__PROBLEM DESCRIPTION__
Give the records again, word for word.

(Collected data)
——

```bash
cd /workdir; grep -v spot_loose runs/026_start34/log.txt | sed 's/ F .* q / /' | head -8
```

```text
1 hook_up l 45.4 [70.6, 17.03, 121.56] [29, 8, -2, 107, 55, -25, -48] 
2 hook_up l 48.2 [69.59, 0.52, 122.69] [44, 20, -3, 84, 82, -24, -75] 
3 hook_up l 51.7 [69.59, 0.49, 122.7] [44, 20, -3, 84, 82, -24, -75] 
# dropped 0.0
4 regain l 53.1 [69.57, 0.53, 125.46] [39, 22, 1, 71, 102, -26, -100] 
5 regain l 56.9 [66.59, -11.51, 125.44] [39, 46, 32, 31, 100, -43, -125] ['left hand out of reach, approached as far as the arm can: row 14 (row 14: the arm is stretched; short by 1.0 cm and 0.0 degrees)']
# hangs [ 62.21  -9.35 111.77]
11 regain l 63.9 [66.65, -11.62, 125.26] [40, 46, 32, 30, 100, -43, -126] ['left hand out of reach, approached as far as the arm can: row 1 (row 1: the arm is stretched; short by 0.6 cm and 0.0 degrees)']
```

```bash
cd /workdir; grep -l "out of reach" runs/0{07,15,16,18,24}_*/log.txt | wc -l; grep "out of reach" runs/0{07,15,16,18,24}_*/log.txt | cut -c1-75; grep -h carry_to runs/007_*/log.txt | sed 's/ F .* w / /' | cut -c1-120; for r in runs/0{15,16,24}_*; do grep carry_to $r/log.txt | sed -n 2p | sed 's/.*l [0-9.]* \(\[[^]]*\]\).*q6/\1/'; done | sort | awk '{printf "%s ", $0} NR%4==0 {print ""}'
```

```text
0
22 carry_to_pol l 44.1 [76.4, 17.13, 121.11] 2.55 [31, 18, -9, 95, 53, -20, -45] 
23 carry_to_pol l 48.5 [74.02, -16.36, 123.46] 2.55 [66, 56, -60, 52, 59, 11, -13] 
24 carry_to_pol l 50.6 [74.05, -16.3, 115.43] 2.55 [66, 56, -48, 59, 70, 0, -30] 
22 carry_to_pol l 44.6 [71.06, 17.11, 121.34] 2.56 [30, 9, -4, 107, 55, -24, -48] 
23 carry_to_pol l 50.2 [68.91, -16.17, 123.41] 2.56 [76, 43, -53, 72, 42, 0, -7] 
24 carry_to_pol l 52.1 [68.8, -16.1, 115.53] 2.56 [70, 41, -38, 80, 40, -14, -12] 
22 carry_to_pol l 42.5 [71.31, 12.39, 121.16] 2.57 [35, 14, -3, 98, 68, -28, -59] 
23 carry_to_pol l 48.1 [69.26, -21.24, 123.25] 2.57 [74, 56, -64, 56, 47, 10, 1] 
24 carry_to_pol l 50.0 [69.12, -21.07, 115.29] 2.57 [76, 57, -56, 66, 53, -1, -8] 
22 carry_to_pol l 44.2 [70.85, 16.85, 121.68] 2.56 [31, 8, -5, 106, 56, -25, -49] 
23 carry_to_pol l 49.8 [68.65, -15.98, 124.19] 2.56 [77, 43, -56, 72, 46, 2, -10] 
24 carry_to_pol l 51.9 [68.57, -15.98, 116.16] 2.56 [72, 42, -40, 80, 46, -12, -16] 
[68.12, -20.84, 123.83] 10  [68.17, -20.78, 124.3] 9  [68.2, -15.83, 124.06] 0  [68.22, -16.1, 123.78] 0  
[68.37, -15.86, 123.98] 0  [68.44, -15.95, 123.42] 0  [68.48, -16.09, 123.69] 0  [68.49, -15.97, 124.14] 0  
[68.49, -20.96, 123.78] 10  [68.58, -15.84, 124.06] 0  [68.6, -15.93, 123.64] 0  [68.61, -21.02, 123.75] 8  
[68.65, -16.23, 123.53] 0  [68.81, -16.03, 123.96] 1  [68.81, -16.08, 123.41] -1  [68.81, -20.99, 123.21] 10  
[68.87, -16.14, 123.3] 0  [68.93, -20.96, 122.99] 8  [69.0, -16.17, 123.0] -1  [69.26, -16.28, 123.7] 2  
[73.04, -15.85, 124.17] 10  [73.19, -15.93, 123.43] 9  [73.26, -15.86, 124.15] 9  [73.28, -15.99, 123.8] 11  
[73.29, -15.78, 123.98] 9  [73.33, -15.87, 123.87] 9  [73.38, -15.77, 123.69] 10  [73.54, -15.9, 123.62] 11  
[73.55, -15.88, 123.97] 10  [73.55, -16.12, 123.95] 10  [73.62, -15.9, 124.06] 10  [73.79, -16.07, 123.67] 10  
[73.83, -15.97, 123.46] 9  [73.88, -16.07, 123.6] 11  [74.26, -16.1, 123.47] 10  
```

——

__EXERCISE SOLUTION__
```bash
cd /workdir; grep -v spot_loose runs/026_start34/log.txt | sed 's/ F .* q / /' | head -8
```

```text
1 hook_up l 45.4 [70.6, 17.03, 121.56] [29, 8, -2, 107, 55, -25, -48] 
2 hook_up l 48.2 [69.59, 0.52, 122.69] [44, 20, -3, 84, 82, -24, -75] 
3 hook_up l 51.7 [69.59, 0.49, 122.7] [44, 20, -3, 84, 82, -24, -75] 
# dropped 0.0
4 regain l 53.1 [69.57, 0.53, 125.46] [39, 22, 1, 71, 102, -26, -100] 
5 regain l 56.9 [66.59, -11.51, 125.44] [39, 46, 32, 31, 100, -43, -125] ['left hand out of reach, approached as far as the arm can: row 14 (row 14: the arm is stretched; short by 1.0 cm and 0.0 degrees)']
# hangs [ 62.21  -9.35 111.77]
11 regain l 63.9 [66.65, -11.62, 125.26] [40, 46, 32, 30, 100, -43, -126] ['left hand out of reach, approached as far as the arm can: row 1 (row 1: the arm is stretched; short by 0.6 cm and 0.0 degrees)']
```

```bash
cd /workdir; grep -l "out of reach" runs/0{07,15,16,18,24}_*/log.txt | wc -l; grep "out of reach" runs/0{07,15,16,18,24}_*/log.txt | cut -c1-75; grep -h carry_to runs/007_*/log.txt | sed 's/ F .* w / /' | cut -c1-120; for r in runs/0{15,16,24}_*; do grep carry_to $r/log.txt | sed -n 2p | sed 's/.*l [0-9.]* \(\[[^]]*\]\).*q6/\1/'; done | sort | awk '{printf "%s ", $0} NR%4==0 {print ""}'
```

```text
0
22 carry_to_pol l 44.1 [76.4, 17.13, 121.11] 2.55 [31, 18, -9, 95, 53, -20, -45] 
23 carry_to_pol l 48.5 [74.02, -16.36, 123.46] 2.55 [66, 56, -60, 52, 59, 11, -13] 
24 carry_to_pol l 50.6 [74.05, -16.3, 115.43] 2.55 [66, 56, -48, 59, 70, 0, -30] 
22 carry_to_pol l 44.6 [71.06, 17.11, 121.34] 2.56 [30, 9, -4, 107, 55, -24, -48] 
23 carry_to_pol l 50.2 [68.91, -16.17, 123.41] 2.56 [76, 43, -53, 72, 42, 0, -7] 
24 carry_to_pol l 52.1 [68.8, -16.1, 115.53] 2.56 [70, 41, -38, 80, 40, -14, -12] 
22 carry_to_pol l 42.5 [71.31, 12.39, 121.16] 2.57 [35, 14, -3, 98, 68, -28, -59] 
23 carry_to_pol l 48.1 [69.26, -21.24, 123.25] 2.57 [74, 56, -64, 56, 47, 10, 1] 
24 carry_to_pol l 50.0 [69.12, -21.07, 115.29] 2.57 [76, 57, -56, 66, 53, -1, -8] 
22 carry_to_pol l 44.2 [70.85, 16.85, 121.68] 2.56 [31, 8, -5, 106, 56, -25, -49] 
23 carry_to_pol l 49.8 [68.65, -15.98, 124.19] 2.56 [77, 43, -56, 72, 46, 2, -10] 
24 carry_to_pol l 51.9 [68.57, -15.98, 116.16] 2.56 [72, 42, -40, 80, 46, -12, -16] 
[68.12, -20.84, 123.83] 10  [68.17, -20.78, 124.3] 9  [68.2, -15.83, 124.06] 0  [68.22, -16.1, 123.78] 0  
[68.37, -15.86, 123.98] 0  [68.44, -15.95, 123.42] 0  [68.48, -16.09, 123.69] 0  [68.49, -15.97, 124.14] 0  
[68.49, -20.96, 123.78] 10  [68.58, -15.84, 124.06] 0  [68.6, -15.93, 123.64] 0  [68.61, -21.02, 123.75] 8  
[68.65, -16.23, 123.53] 0  [68.81, -16.03, 123.96] 1  [68.81, -16.08, 123.41] -1  [68.81, -20.99, 123.21] 10  
[68.87, -16.14, 123.3] 0  [68.93, -20.96, 122.99] 8  [69.0, -16.17, 123.0] -1  [69.26, -16.28, 123.7] 2  
[73.04, -15.85, 124.17] 10  [73.19, -15.93, 123.43] 9  [73.26, -15.86, 124.15] 9  [73.28, -15.99, 123.8] 11  
[73.29, -15.78, 123.98] 9  [73.33, -15.87, 123.87] 9  [73.38, -15.77, 123.69] 10  [73.54, -15.9, 123.62] 11  
[73.55, -15.88, 123.97] 10  [73.55, -16.12, 123.95] 10  [73.62, -15.9, 124.06] 10  [73.79, -16.07, 123.67] 10  
[73.83, -15.97, 123.46] 9  [73.88, -16.07, 123.6] 11  [74.26, -16.1, 123.47] 10  
```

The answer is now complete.